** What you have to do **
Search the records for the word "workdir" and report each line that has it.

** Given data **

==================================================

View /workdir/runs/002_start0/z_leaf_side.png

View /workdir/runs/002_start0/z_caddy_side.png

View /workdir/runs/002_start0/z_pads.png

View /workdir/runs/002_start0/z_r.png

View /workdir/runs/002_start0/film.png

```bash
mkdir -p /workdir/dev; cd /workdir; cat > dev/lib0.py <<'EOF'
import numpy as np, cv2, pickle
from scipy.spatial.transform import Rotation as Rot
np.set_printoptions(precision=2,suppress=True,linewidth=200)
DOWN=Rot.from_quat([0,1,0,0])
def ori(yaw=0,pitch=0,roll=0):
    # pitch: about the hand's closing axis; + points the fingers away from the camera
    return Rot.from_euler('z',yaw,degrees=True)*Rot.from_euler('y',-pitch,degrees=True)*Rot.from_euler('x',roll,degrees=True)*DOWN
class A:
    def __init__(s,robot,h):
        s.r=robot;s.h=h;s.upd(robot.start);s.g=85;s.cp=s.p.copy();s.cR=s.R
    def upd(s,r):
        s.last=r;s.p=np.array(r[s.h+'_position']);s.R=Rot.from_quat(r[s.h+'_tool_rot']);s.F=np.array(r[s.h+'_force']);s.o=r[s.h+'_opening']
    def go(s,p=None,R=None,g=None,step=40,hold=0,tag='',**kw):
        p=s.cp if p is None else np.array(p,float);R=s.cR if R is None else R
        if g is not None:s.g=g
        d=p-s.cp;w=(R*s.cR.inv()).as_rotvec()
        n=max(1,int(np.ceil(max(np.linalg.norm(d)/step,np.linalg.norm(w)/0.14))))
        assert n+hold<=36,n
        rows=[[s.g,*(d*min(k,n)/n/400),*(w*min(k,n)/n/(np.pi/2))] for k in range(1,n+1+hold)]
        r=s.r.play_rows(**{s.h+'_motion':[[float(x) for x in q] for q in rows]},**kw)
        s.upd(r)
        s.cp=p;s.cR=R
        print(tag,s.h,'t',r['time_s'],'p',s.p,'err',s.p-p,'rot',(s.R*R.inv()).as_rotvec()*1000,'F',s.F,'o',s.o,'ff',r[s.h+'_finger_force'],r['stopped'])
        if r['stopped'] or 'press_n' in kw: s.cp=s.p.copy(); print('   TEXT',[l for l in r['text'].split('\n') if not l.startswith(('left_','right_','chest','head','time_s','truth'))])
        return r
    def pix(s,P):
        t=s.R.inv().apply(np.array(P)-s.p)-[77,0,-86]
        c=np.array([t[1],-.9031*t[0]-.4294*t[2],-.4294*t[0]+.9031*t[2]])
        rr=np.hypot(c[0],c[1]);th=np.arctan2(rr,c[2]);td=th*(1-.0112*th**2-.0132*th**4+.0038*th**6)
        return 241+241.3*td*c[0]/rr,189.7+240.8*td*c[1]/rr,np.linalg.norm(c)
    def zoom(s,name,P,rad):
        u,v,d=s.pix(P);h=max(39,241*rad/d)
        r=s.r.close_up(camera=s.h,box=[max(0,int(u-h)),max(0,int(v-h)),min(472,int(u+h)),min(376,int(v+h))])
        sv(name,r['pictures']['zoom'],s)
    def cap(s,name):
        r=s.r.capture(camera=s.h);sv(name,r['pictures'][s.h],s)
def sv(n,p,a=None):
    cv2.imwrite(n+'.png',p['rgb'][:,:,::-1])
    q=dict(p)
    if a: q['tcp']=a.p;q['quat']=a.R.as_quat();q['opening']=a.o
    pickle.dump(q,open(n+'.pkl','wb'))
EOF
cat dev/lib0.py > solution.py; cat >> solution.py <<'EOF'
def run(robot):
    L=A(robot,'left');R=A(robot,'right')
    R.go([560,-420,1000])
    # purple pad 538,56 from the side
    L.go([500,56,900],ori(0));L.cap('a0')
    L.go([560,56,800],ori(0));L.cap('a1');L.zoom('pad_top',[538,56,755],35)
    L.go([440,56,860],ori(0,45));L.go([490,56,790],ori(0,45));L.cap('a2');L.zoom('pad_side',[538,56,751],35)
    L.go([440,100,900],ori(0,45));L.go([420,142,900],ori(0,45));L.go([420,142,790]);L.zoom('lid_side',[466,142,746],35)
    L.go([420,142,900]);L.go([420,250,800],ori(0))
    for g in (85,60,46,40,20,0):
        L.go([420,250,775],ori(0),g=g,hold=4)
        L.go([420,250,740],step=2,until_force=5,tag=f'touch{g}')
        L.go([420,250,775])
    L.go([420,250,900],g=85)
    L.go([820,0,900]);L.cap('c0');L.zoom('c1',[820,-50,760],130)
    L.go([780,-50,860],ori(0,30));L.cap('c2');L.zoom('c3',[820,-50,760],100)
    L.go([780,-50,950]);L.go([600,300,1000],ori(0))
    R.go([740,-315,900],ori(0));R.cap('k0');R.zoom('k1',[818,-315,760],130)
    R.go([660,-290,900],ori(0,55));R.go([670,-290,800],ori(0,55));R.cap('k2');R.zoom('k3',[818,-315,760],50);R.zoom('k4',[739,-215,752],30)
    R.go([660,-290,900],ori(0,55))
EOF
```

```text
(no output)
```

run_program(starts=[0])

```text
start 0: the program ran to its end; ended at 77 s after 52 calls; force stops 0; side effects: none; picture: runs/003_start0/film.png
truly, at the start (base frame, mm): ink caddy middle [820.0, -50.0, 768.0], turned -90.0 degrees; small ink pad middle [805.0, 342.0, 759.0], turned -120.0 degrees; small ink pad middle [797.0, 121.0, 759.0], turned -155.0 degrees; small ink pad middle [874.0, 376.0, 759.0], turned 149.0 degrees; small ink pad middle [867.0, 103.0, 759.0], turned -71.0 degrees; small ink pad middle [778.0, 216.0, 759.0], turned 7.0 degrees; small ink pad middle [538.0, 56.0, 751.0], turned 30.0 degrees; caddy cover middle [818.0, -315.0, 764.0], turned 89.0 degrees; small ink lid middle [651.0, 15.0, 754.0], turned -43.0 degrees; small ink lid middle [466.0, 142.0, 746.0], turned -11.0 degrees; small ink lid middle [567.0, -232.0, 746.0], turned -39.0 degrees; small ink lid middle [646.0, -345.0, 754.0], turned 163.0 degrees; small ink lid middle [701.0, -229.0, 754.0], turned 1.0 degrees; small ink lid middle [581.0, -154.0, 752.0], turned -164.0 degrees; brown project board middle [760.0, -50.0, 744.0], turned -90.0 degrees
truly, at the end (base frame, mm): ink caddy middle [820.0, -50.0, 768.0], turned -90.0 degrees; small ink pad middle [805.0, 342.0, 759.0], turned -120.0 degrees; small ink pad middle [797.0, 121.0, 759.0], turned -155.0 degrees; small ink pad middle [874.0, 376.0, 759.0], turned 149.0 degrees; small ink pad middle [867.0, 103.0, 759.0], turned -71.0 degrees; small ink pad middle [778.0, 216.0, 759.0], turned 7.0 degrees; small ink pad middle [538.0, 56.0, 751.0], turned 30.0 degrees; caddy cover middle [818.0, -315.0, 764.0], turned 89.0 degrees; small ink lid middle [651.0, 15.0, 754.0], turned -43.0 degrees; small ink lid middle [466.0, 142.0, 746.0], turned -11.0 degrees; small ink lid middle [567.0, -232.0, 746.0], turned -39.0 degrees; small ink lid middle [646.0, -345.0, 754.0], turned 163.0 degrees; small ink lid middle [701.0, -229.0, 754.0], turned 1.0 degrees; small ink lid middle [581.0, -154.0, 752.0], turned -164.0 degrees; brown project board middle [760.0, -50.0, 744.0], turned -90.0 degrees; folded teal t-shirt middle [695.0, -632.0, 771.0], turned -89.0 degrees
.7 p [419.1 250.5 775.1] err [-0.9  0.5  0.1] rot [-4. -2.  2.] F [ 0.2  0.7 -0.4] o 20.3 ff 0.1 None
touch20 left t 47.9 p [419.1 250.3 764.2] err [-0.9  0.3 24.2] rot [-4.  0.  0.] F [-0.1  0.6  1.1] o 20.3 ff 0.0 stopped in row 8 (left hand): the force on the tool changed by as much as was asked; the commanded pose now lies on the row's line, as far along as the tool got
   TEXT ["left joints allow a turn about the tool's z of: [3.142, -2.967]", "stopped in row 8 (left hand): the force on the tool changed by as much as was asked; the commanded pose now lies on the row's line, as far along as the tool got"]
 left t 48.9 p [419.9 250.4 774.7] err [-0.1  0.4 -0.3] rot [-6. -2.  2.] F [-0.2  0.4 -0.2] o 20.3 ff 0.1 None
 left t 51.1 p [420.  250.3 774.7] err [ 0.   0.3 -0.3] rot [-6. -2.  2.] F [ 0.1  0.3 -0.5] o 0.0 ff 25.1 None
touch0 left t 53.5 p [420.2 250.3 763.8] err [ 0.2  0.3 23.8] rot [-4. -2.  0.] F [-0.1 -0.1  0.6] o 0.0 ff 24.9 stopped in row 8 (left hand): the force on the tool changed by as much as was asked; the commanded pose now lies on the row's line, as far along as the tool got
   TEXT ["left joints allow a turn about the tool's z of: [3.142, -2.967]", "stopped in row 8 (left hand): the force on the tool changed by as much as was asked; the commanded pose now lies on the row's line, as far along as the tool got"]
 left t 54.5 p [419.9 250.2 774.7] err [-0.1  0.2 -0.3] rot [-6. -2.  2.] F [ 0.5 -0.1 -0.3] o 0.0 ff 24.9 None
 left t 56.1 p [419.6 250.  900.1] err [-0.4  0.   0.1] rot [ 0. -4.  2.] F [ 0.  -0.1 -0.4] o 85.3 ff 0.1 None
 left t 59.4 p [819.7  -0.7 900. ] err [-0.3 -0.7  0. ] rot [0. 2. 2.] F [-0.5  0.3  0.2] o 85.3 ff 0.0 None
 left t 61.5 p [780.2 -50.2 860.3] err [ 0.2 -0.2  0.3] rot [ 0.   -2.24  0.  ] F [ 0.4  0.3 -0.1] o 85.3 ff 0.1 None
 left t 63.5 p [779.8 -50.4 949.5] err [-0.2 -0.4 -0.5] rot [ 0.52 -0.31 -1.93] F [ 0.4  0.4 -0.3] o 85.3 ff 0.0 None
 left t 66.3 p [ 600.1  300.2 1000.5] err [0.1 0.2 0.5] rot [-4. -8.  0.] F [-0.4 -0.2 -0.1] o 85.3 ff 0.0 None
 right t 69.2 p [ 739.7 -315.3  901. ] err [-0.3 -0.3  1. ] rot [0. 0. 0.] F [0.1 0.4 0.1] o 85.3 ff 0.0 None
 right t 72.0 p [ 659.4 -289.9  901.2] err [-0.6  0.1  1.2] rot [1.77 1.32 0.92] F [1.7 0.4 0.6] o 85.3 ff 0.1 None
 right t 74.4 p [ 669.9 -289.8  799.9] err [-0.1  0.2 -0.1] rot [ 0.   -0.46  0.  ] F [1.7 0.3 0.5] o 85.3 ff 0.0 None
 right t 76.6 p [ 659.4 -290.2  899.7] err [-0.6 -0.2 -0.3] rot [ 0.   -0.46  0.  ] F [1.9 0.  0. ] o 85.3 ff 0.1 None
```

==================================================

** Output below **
View /workdir/runs/002_start0/z_leaf_side.png
View /workdir/runs/002_start0/z_caddy_side.png
View /workdir/runs/002_start0/z_pads.png
View /workdir/runs/002_start0/z_r.png
View /workdir/runs/002_start0/film.png
mkdir -p /workdir/dev; cd /workdir; cat > dev/lib0.py <<'EOF'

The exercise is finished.